Simultaneously, preparations for the levayah began. Tens of thousands were expected to pay their final respects and Misaskim had only a few hours in which to make the necessary arrangements. This was a tremendous task as every detail - from bringing in the sanitation department to clean up the area to preparing with the NYPD for crowd management - had to be carefully planned. Volunteers from surrounding areas were called in to assist with the chairs, lighting, sound systems and numerous other preparations. Misaskim estimates that nearly 12,000 bottles of water were distributed during the levayah. According to the NYPD, more than 10,000 people attended the funeral, including numerous gedolei hador and politicians.

Thursday, July 15, 2011: The crowds dispersed and most people returned home grappling with a sense of shock, fear, and pain.
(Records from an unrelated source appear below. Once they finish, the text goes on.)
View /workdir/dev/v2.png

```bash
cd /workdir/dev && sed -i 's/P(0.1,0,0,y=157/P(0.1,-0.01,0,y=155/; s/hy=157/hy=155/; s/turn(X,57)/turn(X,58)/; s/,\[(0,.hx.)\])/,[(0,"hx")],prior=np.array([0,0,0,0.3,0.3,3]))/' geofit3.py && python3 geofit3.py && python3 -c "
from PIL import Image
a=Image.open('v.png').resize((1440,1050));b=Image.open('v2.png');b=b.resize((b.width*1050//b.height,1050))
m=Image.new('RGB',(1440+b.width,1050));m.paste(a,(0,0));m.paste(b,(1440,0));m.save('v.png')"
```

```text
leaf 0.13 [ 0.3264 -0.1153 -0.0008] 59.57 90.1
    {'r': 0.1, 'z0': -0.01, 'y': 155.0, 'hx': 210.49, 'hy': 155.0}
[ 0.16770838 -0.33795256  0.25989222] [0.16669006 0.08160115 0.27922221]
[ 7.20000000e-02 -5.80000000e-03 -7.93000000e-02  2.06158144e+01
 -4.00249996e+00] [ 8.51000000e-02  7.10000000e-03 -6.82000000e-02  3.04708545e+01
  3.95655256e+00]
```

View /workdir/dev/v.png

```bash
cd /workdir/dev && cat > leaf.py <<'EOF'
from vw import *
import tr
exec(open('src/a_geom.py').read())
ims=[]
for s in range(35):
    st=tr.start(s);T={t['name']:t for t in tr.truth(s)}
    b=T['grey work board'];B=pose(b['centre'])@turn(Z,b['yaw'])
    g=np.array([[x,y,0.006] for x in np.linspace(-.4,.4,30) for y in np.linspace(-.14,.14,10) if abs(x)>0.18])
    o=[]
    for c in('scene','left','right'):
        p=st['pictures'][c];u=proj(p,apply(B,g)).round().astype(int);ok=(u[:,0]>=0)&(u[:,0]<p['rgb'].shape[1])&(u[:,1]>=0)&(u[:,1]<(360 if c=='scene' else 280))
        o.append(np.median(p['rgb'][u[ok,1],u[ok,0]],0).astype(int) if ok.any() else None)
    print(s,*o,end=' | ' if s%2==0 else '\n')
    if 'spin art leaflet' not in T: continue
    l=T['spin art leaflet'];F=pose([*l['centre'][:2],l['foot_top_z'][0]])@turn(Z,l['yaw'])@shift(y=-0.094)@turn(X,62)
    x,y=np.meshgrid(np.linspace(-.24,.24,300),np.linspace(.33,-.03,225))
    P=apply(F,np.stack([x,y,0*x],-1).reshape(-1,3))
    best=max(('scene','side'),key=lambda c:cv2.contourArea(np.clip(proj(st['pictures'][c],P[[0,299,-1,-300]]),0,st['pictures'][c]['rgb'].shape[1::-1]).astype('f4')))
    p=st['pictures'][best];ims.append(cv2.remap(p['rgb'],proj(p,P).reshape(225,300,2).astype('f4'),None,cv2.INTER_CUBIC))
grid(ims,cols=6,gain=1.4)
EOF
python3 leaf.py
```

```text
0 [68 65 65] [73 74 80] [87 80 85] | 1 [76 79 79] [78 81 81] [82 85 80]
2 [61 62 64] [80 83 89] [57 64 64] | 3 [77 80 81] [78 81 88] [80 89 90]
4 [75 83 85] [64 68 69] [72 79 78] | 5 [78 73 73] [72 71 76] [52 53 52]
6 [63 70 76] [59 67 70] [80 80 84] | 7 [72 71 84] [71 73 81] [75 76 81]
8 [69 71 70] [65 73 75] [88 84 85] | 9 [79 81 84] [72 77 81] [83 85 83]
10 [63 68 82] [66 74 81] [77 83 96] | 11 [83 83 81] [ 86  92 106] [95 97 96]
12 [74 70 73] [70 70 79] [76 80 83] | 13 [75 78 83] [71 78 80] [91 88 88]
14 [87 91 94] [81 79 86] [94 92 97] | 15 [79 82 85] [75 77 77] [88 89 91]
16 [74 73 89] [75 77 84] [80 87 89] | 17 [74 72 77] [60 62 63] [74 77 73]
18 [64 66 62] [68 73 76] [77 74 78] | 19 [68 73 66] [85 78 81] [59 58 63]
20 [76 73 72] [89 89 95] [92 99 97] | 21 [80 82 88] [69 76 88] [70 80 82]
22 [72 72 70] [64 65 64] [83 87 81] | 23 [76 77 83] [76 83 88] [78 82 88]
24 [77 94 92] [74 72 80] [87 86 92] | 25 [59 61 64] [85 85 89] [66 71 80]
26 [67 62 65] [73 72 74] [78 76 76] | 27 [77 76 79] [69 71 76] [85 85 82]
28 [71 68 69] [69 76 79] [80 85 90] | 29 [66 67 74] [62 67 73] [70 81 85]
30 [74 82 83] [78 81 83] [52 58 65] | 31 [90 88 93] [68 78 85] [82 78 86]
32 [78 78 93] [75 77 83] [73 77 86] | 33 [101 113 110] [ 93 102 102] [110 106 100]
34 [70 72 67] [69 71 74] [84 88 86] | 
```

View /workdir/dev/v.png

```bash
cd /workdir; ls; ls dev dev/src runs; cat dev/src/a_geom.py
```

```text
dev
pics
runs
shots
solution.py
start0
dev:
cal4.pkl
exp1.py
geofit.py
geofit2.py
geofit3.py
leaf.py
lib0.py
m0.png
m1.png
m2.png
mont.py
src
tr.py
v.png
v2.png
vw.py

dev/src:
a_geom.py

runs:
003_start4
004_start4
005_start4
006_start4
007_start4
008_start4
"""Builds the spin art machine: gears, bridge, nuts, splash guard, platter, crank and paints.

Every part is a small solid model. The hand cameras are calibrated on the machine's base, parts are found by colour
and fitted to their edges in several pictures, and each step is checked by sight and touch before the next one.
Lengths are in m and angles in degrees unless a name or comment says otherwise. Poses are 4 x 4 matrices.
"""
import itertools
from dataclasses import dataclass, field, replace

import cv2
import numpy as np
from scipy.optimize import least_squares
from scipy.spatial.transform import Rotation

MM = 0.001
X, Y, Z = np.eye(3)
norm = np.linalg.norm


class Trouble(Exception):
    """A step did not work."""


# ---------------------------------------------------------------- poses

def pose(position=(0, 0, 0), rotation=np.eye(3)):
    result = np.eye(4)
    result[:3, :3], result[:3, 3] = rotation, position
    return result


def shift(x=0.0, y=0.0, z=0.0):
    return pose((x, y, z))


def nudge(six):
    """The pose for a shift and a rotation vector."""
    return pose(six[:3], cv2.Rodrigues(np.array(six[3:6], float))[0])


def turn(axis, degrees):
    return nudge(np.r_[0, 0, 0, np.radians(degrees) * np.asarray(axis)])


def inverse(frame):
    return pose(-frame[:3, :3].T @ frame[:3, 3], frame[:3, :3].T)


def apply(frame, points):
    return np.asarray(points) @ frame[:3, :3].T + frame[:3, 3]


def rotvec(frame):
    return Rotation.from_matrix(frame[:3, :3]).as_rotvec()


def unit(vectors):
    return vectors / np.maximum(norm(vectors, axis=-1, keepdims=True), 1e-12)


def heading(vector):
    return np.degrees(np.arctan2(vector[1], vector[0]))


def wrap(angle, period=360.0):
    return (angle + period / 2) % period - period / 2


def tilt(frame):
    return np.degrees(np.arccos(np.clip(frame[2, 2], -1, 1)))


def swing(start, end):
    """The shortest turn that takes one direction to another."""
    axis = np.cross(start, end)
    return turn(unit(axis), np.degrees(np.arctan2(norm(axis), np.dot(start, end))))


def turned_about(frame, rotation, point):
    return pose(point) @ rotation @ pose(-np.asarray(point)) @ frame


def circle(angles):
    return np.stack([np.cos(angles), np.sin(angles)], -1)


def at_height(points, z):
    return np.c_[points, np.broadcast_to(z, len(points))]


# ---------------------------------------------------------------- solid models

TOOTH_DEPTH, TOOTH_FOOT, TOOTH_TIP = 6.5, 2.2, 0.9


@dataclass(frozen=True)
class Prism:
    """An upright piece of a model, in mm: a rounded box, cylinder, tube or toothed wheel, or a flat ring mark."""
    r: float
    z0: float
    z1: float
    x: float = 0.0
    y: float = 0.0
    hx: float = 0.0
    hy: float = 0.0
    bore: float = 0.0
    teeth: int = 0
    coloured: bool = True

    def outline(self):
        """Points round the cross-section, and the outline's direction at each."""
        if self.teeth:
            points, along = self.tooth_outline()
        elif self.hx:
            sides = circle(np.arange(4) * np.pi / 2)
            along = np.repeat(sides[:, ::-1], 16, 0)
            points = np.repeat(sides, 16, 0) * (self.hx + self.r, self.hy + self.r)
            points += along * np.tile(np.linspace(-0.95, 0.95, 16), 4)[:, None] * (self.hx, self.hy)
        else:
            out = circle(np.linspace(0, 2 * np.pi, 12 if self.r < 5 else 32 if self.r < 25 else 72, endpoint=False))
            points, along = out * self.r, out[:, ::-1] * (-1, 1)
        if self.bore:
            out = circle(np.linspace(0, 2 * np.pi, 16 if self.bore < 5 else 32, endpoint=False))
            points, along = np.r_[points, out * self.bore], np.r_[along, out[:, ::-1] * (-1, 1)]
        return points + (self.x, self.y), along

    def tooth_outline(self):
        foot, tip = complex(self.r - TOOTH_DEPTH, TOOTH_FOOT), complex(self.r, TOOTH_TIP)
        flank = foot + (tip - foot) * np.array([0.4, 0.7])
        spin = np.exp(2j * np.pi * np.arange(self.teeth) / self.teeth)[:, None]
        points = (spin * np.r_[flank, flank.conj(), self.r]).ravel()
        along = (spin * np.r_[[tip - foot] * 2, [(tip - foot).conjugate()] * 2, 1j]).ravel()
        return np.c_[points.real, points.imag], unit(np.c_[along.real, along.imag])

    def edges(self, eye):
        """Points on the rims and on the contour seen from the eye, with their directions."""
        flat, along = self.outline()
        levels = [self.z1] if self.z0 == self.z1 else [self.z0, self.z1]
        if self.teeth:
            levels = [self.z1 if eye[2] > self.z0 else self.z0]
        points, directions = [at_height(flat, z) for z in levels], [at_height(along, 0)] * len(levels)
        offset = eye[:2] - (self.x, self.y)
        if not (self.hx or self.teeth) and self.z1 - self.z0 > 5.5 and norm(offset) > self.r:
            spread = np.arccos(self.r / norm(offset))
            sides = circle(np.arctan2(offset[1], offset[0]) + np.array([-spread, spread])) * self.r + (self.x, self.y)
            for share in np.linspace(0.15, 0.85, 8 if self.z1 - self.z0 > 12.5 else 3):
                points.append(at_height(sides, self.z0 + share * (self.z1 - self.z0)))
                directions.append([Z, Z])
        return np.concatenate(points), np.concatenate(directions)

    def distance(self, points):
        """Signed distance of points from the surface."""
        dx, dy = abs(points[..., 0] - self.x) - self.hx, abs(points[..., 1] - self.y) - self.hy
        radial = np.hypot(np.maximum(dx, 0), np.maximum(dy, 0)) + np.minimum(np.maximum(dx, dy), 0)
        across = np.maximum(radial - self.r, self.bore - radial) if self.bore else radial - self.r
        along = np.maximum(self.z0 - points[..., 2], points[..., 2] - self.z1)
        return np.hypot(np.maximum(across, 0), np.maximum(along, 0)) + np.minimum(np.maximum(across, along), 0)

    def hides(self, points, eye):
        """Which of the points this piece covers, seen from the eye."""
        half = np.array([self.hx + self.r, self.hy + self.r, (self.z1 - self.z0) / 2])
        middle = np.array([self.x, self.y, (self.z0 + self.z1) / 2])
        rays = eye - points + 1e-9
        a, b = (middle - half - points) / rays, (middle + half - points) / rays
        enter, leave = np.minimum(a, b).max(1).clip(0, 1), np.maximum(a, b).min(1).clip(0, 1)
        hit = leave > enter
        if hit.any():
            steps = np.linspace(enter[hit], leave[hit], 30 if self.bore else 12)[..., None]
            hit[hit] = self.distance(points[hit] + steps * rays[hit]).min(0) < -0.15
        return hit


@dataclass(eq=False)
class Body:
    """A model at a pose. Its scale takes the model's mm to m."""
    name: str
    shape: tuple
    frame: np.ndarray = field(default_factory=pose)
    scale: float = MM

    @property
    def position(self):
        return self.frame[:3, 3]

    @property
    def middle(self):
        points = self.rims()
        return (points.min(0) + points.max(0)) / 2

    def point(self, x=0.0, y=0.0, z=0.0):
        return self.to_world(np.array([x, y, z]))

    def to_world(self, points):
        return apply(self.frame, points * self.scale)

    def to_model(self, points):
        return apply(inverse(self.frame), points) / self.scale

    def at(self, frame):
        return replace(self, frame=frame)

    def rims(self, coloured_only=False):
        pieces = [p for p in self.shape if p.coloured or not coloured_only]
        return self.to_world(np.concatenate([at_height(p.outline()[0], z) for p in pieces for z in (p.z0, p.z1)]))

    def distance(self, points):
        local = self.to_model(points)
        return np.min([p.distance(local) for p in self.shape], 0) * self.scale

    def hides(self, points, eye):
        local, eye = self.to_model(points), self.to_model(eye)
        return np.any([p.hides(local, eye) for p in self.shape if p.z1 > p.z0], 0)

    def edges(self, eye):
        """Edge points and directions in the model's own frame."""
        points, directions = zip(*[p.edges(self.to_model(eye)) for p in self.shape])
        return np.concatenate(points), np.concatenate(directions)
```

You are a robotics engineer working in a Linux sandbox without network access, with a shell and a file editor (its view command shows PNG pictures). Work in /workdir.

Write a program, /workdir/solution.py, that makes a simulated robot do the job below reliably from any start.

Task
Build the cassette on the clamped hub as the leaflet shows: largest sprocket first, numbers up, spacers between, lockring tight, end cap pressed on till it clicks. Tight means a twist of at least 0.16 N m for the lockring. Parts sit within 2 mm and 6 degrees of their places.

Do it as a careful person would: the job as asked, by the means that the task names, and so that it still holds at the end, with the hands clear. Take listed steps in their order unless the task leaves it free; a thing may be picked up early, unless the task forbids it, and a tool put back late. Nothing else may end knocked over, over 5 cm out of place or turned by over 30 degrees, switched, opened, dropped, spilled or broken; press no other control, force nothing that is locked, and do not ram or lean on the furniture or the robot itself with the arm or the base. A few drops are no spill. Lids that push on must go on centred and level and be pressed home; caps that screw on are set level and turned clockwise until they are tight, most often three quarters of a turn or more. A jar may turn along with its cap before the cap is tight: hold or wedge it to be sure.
But even after being involved in all the activities catalogued above, Misaskim had not yet completed its mission. The organization's Crisis Intervention Team, together with Chai Lifeline's Project C.H.A.I., expanded its response to support the mourning family and comfort the grieving community as more details came to light. Misaskim also took care of the needs most commonly associated with it - it delivered shivah chairs along with various other items from its g'mach nechumim, to the shivah home.

As the crowds continue to stream toward the Kletzky's home in the scorching heat to offer condolences, Misaskim continues to strive to live up to its mission; understanding tragedy with compassion - coordinating crisis with expertise.